Tuesday, October 7, 2008

The Traitor's Gate by Avi

Fourteen-year-old John Huffam, the "last male in the Huffam line" is pulled out of school one day by his servant, only to be informed that his father is in debt of 300 pounds for gambling and is going to debtor's prison. His distraught mother and sister have no other means of supporting themselves and must live in prison with him until the money can be raised.

But is the debt real? And who is the mysterious inspector that keeps watching his father? And why does his great-aunt refuse to help his family but offers him a job?

With twists and turns, and a cast of characters that could have been transplanted straight from a Dickens' novel, Avi's Victorian-era mystery is a delight. Black and white illustrations decorate the story and characters. Descriptions of seedy undergound London are to be savored, the smells and sounds are sure to tickle any imagination.

John must seperate lies from the truth, and untangle the web of treason his father and others has created if he is ever to release his family from prison. But first he must learn that no one is to be trusted.

Monday, October 6, 2008

The Great Newbery Debate

Every January I am glued to my computer. I wait for the announcement. What titles will win this year? What did they decide? Will I agree? Will my picks be honored or ignored?

I must admit, many a time in the recent years the winners have left me scratching my head, and now I know I am not the only one.

In the October 2008 SLJ opinion article by Anita Silvey , many feathers were ruffled with her suggestion that the latest winners were not up to children’s' likability snuff. I quite agree. Maybe I am old fashioned, but I believe the Newbery Award and Honor books should stand for excellence in a book that will grab a child's imagination and get them to read. According to the Terms and Criteria of the Newbery Award, the award is given to a "distinguished" piece of work. One that is supposed to "consider excellence of presentation for a child audience". Plot, characters, and setting are all to be considered. Nowhere in the in the official terms and criteria did it say that they have to pick "a good book". And what a shame. This is what children ask for. The good books, the good stories.
The books that engage children to read, that have them coming back and asking for more. These are the books to celebrate. There are thousands of books published for children a year, why is the committee trying so hard to go out of their way to find books that children rebel against reading? The one that not only would they never pick up off of a shelf, but librarians and booksellers cannot honestly recommend because they are not likeable or sometimes readable books.

The honor books from the past several years have been better contenders for the winners. These are the books I can recommend, enjoy, and I think are deserving of a seal on the cover. They are distinguished, they are excellence, and they are good stories.

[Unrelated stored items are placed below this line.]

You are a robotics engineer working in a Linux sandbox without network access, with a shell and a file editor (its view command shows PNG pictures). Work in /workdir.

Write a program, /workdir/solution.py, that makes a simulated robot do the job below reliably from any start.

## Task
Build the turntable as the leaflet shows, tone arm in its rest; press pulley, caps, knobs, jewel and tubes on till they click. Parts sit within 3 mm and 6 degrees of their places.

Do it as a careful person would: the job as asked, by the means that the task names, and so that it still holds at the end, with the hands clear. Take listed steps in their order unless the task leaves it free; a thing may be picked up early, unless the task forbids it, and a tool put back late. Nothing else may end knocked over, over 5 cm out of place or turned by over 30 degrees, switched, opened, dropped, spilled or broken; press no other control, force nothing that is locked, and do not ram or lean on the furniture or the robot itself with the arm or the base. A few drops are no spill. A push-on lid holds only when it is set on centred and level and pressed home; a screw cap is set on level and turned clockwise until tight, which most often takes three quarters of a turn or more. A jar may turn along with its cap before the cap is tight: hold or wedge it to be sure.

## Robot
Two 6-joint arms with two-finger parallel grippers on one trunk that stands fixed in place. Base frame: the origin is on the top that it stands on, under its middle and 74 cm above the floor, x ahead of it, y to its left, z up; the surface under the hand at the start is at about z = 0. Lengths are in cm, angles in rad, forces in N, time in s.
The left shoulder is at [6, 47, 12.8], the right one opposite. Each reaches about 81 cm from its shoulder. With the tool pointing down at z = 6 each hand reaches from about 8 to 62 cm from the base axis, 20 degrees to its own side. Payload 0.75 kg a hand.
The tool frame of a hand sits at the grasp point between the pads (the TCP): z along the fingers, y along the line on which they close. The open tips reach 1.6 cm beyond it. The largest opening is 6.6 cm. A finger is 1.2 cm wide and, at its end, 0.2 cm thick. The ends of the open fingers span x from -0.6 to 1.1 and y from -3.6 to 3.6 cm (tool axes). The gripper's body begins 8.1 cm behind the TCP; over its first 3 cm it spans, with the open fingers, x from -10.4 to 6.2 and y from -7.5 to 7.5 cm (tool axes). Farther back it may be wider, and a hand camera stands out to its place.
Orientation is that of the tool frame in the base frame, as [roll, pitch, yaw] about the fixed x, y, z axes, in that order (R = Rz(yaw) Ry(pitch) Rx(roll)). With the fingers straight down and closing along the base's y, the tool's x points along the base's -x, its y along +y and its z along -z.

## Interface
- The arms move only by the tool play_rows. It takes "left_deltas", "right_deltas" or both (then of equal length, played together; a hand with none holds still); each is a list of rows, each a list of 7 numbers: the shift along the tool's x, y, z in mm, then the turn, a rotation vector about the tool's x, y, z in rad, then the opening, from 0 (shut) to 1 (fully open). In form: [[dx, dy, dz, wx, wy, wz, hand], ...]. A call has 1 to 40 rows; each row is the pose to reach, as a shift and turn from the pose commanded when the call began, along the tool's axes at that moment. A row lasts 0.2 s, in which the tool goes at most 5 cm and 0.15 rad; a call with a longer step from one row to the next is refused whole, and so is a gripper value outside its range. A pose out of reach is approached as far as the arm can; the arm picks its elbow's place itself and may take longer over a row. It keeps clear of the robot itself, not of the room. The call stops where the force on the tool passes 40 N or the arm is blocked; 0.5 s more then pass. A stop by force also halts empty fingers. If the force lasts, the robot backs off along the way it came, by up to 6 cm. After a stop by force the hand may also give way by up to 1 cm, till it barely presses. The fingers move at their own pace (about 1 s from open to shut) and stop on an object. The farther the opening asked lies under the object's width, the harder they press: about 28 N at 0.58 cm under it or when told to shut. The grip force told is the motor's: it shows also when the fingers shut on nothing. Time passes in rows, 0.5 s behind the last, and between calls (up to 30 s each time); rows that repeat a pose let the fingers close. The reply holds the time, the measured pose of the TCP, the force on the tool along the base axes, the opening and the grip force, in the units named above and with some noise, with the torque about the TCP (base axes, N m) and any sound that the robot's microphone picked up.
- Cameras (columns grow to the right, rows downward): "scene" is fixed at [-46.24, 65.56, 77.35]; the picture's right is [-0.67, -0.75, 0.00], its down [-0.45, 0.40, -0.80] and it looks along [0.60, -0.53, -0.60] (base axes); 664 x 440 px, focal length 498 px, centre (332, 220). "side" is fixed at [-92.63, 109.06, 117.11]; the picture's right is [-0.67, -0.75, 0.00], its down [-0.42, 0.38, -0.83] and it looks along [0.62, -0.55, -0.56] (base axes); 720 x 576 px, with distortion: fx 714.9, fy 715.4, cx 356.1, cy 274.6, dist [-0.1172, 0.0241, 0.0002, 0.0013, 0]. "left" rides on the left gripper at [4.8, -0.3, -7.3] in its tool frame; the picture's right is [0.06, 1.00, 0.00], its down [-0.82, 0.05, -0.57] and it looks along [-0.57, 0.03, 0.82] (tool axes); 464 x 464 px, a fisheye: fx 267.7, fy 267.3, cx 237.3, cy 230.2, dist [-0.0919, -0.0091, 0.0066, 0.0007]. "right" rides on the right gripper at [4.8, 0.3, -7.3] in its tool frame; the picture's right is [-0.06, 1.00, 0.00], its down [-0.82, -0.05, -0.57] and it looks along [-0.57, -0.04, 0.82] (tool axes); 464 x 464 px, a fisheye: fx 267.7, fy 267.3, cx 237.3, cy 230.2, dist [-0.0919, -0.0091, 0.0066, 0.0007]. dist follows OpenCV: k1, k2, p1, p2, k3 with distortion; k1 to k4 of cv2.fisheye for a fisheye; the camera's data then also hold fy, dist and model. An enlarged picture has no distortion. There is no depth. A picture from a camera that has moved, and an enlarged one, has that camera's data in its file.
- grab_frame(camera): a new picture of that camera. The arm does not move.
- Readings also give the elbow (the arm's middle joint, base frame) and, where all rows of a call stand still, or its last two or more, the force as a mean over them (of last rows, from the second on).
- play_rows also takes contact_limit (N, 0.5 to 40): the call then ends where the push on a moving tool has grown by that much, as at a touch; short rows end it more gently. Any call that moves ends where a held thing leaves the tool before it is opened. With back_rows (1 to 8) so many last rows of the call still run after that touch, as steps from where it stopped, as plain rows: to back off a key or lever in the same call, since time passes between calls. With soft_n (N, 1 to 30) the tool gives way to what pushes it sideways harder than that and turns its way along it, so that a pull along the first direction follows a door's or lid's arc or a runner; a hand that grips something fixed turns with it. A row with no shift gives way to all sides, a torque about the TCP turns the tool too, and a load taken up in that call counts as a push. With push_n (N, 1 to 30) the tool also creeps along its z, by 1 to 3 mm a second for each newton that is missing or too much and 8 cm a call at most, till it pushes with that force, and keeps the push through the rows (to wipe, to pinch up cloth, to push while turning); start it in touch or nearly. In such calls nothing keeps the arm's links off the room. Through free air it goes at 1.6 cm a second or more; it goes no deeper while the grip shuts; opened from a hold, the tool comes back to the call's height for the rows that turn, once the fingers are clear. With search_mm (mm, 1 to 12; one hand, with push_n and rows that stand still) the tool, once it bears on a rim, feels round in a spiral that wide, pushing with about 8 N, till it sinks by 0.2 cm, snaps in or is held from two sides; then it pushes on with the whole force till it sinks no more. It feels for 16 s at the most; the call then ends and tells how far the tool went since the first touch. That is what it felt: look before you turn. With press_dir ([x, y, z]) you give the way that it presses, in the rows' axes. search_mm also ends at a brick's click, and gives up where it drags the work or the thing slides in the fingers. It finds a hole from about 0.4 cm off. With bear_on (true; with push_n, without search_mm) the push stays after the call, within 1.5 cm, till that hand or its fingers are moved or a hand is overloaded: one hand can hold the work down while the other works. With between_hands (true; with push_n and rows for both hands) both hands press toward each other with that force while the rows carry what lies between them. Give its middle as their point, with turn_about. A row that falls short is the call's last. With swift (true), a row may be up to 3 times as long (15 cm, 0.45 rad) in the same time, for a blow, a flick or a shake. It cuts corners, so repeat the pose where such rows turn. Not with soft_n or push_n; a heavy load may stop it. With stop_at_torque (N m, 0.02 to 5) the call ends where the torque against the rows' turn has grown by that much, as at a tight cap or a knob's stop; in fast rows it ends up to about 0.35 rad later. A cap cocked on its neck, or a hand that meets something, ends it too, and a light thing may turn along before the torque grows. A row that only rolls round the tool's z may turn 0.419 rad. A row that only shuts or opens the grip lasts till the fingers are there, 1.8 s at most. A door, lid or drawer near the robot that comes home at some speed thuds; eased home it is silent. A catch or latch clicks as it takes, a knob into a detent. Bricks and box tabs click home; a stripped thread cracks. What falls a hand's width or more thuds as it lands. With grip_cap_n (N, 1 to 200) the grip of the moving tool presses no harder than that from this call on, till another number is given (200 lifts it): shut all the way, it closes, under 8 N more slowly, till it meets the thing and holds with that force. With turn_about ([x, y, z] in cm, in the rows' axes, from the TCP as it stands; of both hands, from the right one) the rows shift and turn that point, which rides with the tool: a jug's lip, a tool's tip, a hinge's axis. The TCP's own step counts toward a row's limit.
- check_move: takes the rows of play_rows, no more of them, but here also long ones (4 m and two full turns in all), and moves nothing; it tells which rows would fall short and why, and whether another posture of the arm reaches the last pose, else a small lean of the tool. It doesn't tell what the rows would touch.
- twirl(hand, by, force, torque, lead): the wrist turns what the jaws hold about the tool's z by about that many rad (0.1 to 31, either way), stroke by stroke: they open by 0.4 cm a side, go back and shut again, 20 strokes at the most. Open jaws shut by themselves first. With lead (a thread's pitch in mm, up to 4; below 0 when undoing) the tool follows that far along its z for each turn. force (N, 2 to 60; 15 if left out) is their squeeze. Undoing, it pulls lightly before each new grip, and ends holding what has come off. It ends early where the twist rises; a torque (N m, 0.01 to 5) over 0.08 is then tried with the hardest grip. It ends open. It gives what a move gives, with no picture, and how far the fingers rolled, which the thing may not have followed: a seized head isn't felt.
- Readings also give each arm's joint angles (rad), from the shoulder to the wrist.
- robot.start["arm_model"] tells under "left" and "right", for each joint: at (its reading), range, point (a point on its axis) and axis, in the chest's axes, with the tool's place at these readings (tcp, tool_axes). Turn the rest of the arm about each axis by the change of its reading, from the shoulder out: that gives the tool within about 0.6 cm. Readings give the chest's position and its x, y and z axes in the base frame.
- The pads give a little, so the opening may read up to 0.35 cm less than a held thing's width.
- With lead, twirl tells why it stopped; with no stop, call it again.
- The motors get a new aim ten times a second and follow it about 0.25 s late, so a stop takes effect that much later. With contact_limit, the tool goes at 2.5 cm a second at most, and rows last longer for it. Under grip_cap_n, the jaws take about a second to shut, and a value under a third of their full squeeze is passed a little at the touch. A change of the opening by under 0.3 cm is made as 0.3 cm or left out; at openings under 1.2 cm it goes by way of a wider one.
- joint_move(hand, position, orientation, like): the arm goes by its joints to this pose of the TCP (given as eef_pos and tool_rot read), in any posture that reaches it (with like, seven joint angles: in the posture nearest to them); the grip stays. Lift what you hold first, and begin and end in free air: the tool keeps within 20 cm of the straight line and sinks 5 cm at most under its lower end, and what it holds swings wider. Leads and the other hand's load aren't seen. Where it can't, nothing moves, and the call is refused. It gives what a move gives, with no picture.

Feathers by Jacqueline Woodson

2008 Newbery Honor

"Hope is the thing with feathers/that perches in the soul" so says Emily Dickinson in a poem that is in the mind of sixth-grade Frannie, trying to figure things out in 1971 when a white boy enters her all-black school.

Feathers is a rare gem. When a new student, dubbed "Jesus Boy" brings with him a sense of calm and peace into a rowdy classroom, Frannie and her classmates begin to question if he really is Jesus and their own faith. Because, as her friend Samantha says, "If there was a world for Jesus to need to walk back into, wouldn't this one be it?"

Frannie questions all that surrounds her at school and at home as she watches her beloved older brother, who is hearing impaired, struggle to be accepted by the hearing world. And she watches her mother be full of hope and worry with her new pregnancy. Frannie feels the worry in her family surround her, but carries the poem in her heart while she searches for the thing with feathers.

When Trevor, the classroom bully, rages against Jesus Boy, truth is shone on both children. And Frannie asks herself, was he God's child? Aren't we all?

Woodson was smart to set this quick novel in 1971, during the rising tide of the Vietnam War, and the racial tension of desegregation. For the questions asked then still mirror the questions children growing up today ask themselves.